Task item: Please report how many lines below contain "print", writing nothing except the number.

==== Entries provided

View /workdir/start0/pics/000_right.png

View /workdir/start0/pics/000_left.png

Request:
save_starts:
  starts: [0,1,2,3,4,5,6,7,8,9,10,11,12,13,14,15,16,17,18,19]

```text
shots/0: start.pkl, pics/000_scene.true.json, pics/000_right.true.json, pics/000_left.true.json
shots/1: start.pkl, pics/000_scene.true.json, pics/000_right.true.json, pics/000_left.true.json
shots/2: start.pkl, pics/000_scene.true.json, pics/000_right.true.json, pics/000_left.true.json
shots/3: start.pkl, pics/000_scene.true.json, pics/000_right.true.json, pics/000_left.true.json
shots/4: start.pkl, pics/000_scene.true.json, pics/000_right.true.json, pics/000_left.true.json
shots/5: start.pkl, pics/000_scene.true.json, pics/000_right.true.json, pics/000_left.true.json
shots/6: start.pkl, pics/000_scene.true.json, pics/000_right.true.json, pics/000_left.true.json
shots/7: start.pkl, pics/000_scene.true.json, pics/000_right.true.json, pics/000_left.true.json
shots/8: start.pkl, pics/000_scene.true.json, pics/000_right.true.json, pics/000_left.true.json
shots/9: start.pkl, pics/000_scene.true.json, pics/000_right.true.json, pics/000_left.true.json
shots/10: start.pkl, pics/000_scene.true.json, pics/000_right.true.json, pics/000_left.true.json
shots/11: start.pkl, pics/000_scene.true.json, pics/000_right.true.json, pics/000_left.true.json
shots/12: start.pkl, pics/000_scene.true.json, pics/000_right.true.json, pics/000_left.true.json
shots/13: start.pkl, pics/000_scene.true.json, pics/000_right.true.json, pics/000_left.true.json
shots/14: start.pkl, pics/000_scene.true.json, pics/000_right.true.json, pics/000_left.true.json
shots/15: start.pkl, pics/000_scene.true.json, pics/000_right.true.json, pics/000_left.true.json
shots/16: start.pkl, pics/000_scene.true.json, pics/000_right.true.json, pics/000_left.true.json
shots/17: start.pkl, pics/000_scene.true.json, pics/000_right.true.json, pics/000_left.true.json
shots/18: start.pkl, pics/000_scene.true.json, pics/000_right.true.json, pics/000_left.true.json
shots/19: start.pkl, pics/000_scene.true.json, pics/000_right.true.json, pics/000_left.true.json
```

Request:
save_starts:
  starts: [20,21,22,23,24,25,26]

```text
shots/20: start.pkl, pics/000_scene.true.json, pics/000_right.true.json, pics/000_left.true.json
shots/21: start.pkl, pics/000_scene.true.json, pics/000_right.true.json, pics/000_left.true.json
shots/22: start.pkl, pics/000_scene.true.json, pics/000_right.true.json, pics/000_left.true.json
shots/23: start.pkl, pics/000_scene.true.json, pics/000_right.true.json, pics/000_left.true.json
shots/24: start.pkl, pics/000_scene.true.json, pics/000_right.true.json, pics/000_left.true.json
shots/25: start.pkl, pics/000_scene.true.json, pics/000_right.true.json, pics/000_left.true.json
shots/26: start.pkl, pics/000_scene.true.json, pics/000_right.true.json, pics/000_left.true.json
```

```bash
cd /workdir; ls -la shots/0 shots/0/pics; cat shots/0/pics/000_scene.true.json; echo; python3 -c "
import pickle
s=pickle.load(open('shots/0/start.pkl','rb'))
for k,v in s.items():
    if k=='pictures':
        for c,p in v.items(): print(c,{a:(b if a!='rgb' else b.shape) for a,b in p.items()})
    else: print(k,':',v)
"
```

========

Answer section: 2